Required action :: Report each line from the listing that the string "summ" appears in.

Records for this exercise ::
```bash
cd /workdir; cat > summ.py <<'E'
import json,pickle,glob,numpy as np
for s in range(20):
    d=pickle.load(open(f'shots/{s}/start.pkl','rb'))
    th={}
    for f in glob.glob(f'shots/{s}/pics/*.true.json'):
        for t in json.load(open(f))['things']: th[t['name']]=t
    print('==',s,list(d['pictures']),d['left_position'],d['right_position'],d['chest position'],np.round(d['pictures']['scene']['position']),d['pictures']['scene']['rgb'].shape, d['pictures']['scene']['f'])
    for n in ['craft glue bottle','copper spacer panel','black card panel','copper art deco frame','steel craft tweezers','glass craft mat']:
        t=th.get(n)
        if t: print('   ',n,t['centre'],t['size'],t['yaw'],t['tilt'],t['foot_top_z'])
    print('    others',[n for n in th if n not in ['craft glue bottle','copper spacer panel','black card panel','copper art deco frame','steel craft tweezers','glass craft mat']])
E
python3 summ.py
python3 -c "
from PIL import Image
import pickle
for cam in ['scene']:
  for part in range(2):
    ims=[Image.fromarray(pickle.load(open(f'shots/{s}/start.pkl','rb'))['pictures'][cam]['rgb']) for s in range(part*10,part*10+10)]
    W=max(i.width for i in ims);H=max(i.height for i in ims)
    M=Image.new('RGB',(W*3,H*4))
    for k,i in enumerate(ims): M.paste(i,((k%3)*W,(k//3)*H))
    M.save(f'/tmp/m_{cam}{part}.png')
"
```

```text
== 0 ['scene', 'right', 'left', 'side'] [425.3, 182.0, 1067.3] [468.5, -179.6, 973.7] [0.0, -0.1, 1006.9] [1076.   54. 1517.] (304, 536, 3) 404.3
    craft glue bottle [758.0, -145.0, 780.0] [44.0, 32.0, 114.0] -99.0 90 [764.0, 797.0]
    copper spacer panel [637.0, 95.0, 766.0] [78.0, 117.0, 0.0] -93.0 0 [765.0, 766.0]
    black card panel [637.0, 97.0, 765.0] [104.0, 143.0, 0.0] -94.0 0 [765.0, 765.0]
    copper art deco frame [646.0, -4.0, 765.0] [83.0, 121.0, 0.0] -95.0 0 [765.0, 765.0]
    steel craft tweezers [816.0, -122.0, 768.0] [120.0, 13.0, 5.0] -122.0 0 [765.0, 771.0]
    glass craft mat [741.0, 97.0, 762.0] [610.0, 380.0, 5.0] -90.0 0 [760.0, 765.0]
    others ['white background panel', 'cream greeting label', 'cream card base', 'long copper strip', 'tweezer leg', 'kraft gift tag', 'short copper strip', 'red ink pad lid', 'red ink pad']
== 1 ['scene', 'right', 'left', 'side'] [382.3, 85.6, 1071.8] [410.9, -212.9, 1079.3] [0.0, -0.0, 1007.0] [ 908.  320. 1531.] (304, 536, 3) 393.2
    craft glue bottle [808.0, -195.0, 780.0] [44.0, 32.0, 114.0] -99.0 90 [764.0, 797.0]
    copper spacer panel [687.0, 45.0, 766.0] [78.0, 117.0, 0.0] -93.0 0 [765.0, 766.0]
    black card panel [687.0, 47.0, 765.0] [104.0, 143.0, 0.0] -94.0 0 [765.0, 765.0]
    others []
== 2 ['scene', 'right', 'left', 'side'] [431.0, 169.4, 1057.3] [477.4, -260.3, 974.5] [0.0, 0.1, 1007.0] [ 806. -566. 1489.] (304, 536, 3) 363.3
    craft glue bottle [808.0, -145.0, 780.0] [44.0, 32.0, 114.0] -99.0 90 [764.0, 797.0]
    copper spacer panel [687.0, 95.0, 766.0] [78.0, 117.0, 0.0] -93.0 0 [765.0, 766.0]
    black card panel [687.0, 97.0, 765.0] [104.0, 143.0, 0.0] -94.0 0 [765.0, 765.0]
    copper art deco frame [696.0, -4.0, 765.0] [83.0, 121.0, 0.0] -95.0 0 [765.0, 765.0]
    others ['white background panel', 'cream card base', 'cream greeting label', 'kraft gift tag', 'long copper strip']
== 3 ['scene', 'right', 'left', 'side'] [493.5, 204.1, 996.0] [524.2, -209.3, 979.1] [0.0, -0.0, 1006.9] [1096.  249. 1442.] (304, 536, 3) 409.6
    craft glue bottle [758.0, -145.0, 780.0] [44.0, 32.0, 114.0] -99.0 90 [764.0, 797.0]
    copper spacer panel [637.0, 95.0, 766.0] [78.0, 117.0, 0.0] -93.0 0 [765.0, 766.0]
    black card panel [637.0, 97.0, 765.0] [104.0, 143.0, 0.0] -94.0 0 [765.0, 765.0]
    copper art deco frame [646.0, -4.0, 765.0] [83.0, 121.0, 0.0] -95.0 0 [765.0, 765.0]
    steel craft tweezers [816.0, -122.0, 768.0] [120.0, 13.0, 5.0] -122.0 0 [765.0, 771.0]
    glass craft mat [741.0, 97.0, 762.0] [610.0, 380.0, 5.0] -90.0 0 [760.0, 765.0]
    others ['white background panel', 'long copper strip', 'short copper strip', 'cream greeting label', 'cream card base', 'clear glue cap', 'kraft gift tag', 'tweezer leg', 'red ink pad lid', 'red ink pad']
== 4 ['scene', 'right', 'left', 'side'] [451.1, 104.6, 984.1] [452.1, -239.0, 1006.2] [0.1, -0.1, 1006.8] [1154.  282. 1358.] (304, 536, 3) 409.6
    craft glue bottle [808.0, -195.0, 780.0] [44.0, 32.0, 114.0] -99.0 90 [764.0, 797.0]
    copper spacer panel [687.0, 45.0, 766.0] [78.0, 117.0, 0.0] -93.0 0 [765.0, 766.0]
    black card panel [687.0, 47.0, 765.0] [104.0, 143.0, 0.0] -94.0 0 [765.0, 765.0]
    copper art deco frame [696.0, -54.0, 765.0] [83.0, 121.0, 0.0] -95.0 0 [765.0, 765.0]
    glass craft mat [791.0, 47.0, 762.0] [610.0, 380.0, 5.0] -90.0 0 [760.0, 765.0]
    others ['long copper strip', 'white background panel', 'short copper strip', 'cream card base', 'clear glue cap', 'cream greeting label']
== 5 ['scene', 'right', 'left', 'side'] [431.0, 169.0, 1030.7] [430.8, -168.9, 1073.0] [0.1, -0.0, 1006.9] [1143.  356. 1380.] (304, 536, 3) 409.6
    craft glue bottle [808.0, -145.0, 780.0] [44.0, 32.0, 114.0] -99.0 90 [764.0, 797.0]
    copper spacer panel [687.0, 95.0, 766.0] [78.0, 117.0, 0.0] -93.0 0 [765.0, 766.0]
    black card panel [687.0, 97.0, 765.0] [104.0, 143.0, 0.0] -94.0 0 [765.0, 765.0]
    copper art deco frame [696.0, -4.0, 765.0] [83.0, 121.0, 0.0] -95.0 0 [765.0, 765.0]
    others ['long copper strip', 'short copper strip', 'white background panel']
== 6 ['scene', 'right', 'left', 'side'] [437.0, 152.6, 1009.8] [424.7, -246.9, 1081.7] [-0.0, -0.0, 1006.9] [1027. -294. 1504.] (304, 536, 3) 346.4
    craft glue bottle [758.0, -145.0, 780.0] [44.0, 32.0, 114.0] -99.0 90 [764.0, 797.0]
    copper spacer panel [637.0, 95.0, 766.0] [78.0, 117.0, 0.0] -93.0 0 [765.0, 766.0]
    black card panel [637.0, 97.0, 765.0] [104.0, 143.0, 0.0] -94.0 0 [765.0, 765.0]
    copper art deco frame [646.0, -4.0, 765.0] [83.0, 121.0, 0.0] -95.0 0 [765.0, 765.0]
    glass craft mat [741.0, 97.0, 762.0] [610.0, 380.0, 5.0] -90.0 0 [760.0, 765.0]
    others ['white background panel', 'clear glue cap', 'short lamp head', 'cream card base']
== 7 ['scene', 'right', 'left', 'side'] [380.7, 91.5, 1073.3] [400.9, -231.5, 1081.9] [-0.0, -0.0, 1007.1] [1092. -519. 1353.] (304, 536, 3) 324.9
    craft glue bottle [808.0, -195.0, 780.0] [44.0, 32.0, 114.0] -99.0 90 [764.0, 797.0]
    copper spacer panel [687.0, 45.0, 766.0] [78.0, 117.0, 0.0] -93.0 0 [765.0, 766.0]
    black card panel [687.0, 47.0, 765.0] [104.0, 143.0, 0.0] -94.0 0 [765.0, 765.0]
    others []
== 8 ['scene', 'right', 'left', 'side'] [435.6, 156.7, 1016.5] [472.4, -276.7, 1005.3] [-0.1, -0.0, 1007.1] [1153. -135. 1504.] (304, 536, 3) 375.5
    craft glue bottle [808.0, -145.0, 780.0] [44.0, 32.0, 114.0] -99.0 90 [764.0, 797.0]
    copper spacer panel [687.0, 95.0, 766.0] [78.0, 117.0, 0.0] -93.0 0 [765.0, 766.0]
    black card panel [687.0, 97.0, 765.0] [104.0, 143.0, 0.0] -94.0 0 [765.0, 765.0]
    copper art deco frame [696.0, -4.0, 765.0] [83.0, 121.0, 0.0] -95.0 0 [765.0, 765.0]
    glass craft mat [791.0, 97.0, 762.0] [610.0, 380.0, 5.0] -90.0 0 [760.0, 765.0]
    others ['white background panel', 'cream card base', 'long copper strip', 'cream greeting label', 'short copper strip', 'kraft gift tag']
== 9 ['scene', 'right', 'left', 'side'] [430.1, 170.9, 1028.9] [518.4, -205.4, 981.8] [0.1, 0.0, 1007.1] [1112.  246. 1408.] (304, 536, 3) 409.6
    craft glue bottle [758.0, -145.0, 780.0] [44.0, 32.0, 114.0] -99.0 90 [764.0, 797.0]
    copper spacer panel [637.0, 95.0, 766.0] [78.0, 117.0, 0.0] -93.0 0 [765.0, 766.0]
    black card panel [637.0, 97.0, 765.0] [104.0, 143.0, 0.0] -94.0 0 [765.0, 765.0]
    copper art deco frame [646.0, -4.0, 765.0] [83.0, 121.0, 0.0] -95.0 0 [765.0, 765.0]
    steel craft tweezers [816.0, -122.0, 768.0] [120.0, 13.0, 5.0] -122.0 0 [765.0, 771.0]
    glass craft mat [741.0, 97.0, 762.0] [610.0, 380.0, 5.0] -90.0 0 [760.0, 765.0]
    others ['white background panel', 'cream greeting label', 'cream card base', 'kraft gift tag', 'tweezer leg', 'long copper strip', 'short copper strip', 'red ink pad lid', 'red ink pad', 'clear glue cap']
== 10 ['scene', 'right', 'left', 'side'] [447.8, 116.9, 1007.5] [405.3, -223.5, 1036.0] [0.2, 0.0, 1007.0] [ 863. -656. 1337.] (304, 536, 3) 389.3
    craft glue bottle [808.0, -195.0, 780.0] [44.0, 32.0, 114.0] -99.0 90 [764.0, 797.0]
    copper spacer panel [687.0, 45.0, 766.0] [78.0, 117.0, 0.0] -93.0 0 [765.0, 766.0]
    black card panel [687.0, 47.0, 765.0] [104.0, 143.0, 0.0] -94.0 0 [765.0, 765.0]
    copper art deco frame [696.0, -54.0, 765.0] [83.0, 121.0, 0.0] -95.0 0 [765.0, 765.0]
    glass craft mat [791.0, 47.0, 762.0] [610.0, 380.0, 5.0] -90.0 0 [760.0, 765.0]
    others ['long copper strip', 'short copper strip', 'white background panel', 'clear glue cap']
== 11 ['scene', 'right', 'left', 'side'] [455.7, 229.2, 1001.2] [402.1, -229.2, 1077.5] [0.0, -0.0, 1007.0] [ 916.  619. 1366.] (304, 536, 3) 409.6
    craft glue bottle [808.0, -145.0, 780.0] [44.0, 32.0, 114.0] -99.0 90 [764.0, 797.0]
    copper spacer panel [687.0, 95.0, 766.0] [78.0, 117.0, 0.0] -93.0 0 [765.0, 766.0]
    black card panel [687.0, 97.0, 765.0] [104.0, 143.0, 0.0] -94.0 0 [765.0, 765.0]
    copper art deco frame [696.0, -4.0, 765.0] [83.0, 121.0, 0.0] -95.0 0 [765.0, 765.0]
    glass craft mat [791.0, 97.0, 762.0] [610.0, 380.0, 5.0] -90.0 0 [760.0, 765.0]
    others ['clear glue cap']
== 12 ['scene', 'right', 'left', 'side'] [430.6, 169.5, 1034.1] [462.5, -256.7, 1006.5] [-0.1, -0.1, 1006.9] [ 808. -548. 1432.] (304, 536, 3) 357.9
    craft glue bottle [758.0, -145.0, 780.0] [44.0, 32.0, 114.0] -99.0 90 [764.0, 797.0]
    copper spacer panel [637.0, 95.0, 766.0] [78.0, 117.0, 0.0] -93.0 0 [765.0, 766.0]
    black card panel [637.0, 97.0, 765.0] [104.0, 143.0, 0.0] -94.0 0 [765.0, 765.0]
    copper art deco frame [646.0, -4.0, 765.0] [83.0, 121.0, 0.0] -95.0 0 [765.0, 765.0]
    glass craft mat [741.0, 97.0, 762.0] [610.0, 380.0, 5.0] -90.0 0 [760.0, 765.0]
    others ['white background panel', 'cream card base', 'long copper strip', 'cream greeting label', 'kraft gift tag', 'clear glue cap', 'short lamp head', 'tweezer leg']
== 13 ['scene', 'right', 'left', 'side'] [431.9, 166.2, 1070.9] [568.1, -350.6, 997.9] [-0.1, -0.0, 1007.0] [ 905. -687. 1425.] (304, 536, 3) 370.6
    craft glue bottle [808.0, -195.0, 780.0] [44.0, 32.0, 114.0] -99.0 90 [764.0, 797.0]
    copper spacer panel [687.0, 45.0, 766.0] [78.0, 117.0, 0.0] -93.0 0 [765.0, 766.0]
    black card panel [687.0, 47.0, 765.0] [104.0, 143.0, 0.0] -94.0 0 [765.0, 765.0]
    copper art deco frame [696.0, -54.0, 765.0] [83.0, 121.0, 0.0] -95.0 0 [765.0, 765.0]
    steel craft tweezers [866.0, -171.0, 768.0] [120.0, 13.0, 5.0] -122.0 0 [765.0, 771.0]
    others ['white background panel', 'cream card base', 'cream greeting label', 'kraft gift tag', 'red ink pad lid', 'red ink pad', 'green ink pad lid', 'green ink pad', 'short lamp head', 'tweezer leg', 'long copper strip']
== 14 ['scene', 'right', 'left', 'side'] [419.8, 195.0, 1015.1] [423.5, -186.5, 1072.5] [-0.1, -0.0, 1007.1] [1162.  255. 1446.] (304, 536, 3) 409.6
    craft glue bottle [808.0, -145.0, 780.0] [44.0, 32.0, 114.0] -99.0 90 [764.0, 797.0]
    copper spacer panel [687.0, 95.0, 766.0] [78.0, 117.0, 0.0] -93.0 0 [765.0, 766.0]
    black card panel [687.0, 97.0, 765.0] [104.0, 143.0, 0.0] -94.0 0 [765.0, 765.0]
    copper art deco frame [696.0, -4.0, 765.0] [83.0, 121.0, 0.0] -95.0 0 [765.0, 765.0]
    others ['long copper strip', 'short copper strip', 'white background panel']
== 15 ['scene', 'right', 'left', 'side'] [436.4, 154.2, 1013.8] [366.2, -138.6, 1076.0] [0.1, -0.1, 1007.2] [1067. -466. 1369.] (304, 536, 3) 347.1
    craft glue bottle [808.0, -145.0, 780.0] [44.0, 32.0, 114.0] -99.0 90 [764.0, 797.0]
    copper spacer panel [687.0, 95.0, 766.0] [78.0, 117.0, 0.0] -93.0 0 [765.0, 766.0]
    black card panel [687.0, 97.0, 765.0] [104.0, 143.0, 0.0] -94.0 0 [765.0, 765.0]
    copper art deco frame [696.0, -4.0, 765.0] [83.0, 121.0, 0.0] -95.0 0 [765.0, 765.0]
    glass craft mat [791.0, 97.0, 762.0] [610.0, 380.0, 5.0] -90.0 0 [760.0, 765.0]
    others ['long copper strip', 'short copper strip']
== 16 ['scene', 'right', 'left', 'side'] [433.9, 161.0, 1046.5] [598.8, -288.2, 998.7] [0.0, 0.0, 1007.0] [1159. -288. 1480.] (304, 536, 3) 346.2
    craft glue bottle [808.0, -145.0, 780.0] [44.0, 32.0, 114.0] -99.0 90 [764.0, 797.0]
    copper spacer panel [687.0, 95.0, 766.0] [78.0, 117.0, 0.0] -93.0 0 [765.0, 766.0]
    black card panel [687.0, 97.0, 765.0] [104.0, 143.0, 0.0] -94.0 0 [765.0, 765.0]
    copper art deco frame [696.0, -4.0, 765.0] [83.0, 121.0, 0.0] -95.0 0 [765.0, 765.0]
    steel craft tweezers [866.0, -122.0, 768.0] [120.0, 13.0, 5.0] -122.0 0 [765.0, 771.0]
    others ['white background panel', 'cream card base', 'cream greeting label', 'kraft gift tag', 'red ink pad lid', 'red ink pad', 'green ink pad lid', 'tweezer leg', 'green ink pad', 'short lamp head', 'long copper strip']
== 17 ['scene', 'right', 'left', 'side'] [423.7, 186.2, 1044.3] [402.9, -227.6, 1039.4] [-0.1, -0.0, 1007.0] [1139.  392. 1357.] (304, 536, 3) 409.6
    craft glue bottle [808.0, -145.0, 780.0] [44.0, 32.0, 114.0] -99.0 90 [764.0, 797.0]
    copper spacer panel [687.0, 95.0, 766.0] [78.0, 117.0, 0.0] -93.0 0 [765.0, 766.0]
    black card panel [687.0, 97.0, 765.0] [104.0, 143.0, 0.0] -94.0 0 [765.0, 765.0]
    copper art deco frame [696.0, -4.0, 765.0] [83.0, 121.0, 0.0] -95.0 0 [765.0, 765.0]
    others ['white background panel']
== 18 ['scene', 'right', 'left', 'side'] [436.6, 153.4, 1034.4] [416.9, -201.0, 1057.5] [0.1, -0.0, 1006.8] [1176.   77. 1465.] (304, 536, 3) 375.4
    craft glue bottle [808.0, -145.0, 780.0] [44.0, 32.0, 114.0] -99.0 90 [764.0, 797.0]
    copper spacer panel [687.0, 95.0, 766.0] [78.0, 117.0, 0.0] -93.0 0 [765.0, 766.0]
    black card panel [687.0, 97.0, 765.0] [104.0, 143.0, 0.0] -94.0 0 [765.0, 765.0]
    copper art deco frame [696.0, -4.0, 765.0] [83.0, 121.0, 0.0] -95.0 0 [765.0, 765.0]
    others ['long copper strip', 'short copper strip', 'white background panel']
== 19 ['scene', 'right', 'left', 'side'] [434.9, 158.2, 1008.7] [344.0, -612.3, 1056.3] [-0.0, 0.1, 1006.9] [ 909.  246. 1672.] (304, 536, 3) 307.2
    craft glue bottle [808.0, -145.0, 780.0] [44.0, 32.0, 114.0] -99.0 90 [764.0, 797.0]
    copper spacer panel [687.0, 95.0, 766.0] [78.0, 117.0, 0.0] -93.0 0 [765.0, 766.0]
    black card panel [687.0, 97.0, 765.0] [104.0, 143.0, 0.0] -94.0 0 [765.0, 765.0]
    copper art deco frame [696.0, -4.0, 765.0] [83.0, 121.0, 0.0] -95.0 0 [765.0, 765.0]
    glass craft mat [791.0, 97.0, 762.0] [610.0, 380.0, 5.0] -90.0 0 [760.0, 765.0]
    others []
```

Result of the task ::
cd /workdir; cat > summ.py <<'E'
python3 summ.py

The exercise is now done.